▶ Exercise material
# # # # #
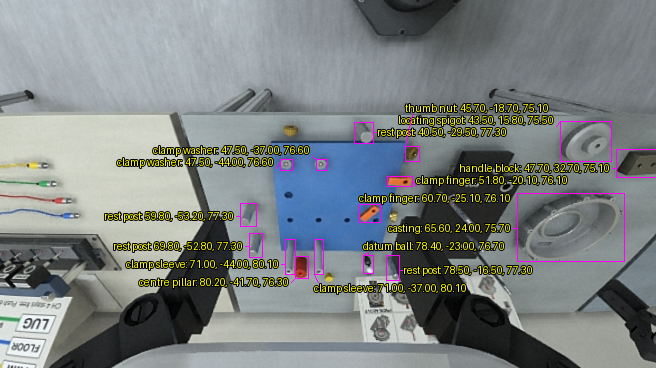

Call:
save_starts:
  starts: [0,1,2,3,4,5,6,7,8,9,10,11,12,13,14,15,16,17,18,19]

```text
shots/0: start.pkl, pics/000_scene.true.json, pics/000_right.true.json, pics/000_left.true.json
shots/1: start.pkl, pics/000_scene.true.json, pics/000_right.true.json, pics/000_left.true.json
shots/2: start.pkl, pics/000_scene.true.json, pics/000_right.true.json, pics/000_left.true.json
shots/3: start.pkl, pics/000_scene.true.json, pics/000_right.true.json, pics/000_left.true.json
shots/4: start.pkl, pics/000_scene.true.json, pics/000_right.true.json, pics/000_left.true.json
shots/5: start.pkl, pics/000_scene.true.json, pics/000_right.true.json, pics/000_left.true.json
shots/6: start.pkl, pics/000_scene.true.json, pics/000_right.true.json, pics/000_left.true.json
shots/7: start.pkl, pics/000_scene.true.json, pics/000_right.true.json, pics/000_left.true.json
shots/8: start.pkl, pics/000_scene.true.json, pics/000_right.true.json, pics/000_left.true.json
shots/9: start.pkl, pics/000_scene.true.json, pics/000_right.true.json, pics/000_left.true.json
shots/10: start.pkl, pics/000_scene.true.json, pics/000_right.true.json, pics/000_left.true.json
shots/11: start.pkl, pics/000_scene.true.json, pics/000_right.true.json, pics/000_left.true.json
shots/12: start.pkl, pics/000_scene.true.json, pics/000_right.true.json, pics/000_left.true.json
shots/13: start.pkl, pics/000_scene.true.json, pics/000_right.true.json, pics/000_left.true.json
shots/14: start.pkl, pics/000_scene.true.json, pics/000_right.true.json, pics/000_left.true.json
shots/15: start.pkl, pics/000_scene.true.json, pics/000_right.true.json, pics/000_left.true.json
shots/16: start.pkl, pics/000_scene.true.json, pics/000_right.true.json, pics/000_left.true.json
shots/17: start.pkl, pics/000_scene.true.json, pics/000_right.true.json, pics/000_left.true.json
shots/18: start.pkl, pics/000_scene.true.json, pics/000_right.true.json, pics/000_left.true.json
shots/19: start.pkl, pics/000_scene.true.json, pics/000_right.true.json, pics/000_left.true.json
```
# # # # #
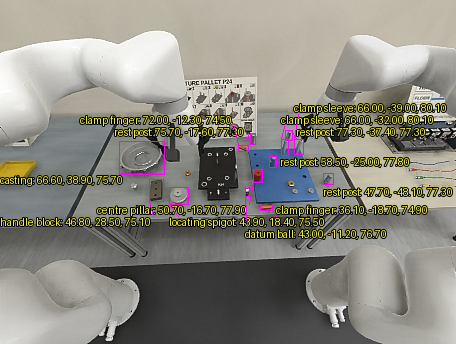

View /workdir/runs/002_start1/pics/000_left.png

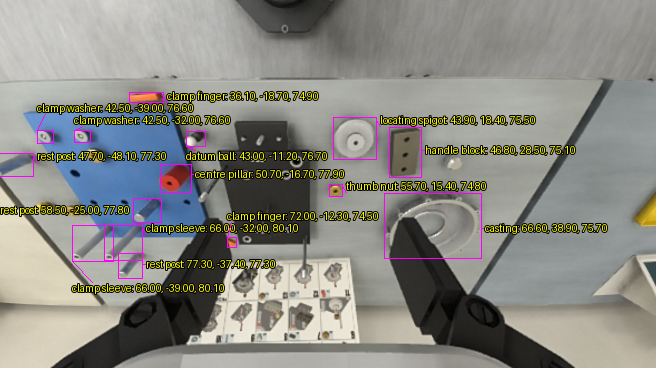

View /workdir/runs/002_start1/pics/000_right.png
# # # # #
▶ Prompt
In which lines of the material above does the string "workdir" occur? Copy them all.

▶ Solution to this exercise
View /workdir/runs/002_start1/pics/000_left.png
View /workdir/runs/002_start1/pics/000_right.png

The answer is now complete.